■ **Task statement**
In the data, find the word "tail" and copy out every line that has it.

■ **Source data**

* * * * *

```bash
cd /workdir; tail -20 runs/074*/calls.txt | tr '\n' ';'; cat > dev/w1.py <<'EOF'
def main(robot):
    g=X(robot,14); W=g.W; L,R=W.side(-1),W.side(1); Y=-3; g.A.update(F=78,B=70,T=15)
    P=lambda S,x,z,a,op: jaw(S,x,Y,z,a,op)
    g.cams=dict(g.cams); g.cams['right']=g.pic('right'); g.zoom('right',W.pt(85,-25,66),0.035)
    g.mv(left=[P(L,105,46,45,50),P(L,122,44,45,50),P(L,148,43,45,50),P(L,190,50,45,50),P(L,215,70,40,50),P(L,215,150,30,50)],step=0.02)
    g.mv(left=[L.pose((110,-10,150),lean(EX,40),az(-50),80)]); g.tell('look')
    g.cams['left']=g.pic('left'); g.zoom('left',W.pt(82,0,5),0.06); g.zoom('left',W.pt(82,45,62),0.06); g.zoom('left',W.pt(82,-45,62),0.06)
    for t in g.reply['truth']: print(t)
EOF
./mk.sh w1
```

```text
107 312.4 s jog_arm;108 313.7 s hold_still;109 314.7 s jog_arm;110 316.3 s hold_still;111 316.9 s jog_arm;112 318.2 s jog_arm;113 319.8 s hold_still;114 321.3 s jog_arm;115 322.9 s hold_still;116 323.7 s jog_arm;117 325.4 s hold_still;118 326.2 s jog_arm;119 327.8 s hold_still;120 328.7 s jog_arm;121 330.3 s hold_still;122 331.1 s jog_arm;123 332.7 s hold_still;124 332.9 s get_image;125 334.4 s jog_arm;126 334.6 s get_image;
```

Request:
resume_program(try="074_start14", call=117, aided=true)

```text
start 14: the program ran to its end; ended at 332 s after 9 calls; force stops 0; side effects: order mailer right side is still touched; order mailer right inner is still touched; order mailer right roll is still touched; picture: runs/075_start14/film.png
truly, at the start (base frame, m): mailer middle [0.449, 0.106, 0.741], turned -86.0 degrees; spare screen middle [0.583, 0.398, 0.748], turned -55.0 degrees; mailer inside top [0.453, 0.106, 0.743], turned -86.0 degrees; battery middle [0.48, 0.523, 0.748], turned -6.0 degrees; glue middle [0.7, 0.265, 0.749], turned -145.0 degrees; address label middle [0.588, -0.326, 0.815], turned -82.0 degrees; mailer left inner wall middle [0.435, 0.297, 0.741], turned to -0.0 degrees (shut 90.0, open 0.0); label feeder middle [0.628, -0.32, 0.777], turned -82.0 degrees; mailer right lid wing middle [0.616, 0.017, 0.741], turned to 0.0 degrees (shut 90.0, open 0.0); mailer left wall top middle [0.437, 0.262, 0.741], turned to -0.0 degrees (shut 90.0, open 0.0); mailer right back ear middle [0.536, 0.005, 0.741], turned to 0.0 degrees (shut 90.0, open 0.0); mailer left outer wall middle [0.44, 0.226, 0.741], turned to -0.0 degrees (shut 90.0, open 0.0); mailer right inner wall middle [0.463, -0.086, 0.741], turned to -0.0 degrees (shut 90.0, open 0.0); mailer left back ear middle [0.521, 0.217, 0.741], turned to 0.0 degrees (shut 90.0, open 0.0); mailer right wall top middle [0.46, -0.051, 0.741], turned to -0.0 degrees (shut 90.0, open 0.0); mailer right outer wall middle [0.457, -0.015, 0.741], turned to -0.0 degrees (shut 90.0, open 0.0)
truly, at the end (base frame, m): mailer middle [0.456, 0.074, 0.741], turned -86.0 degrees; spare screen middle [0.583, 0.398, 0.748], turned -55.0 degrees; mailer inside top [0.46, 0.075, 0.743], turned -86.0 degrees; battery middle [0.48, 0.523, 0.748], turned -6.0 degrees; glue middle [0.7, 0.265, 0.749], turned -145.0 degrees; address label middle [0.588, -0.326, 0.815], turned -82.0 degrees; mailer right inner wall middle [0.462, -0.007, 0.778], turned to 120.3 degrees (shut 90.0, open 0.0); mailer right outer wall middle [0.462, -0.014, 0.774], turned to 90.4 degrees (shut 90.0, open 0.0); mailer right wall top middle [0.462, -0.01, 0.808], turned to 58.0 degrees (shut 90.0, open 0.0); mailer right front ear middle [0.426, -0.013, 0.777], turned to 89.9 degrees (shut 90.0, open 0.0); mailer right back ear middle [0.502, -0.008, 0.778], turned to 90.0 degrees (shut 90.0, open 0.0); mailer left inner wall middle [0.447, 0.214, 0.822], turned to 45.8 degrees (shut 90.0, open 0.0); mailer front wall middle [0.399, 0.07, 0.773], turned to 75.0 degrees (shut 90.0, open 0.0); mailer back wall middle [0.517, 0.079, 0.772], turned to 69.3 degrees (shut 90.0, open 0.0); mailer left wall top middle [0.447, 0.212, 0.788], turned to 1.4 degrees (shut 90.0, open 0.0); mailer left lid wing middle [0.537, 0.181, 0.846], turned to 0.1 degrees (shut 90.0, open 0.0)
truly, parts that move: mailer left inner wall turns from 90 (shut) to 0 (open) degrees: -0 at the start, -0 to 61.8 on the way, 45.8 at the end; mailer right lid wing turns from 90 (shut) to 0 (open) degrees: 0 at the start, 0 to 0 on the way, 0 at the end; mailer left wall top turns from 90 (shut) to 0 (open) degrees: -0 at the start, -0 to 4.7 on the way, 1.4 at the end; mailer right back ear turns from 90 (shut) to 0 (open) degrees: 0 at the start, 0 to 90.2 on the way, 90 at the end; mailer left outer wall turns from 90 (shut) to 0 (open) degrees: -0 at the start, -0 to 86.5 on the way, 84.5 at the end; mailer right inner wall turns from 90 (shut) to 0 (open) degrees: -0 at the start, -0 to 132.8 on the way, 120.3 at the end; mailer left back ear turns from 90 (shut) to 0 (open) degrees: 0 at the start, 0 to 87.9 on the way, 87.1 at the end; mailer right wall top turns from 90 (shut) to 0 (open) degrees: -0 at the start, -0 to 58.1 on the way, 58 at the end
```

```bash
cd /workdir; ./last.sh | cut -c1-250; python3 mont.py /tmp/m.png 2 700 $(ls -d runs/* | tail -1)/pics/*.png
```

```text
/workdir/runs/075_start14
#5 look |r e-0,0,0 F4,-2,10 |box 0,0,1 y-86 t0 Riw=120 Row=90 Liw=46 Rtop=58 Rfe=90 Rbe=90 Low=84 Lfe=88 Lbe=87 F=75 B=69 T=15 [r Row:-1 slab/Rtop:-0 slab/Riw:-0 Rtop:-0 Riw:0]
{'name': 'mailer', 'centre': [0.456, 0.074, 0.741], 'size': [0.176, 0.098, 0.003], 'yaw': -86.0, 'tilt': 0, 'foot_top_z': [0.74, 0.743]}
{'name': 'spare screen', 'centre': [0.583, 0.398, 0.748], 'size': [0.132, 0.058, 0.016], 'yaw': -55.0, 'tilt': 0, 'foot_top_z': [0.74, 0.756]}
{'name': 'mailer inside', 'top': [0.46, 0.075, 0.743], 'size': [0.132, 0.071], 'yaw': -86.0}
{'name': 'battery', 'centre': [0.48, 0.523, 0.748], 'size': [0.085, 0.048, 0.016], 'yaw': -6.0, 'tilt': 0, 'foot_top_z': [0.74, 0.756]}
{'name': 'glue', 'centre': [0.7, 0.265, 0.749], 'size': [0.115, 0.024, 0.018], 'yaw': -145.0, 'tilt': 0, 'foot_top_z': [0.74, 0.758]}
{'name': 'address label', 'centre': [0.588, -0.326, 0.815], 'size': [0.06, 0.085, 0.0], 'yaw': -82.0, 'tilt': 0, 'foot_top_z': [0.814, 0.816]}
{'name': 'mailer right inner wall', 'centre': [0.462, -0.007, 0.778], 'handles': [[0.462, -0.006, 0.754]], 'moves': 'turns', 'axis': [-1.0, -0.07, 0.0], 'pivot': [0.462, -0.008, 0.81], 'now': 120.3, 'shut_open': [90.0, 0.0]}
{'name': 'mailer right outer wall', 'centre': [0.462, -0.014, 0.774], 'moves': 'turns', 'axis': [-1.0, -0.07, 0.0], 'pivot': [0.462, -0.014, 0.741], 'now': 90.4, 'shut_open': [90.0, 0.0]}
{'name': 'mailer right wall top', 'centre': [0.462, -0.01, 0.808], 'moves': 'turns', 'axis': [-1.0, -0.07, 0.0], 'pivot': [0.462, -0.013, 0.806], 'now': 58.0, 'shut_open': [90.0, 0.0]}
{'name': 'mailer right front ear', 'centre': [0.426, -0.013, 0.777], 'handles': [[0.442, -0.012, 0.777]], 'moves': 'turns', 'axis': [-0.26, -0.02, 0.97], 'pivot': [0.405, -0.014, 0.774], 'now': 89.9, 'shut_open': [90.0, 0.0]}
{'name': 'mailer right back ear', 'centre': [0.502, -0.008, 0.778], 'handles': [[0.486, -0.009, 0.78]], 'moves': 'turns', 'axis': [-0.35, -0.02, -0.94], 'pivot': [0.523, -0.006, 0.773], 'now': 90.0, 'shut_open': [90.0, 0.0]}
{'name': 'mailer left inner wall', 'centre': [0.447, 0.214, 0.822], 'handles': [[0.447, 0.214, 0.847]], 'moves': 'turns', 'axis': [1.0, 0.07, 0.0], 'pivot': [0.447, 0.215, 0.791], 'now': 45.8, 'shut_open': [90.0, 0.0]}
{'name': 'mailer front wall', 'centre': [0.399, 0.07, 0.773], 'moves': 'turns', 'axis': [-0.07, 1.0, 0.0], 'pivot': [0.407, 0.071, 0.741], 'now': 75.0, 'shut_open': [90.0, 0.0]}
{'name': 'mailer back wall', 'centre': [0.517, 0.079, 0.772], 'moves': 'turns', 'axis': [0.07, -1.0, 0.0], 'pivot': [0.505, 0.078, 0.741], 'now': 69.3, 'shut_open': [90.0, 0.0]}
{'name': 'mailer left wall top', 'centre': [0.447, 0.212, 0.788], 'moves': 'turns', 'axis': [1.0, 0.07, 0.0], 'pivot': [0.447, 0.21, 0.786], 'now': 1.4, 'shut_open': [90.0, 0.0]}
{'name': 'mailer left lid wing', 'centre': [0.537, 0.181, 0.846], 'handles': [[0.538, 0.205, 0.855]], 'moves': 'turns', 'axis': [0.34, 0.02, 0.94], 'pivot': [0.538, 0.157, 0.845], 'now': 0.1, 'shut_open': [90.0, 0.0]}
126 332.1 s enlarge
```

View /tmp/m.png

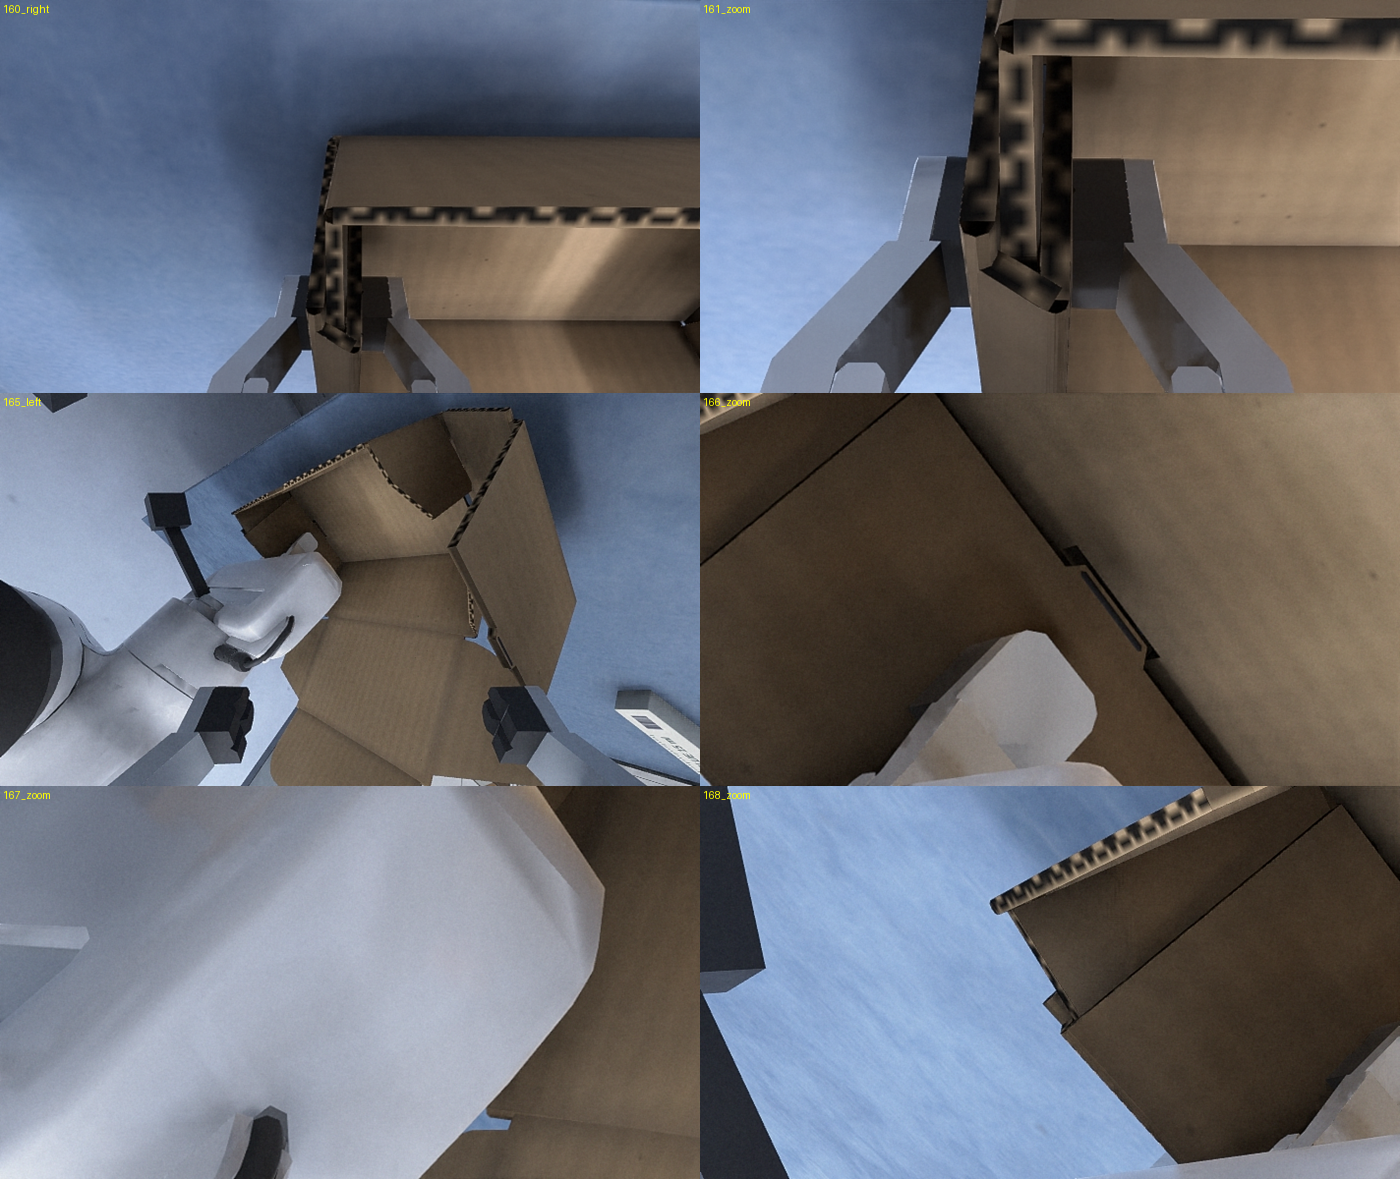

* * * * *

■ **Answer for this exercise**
cd /workdir; tail -20 runs/074*/calls.txt | tr '\n' ';'; cat > dev/w1.py <<'EOF'
cd /workdir; ./last.sh | cut -c1-250; python3 mont.py /tmp/m.png 2 700 $(ls -d runs/* | tail -1)/pics/*.png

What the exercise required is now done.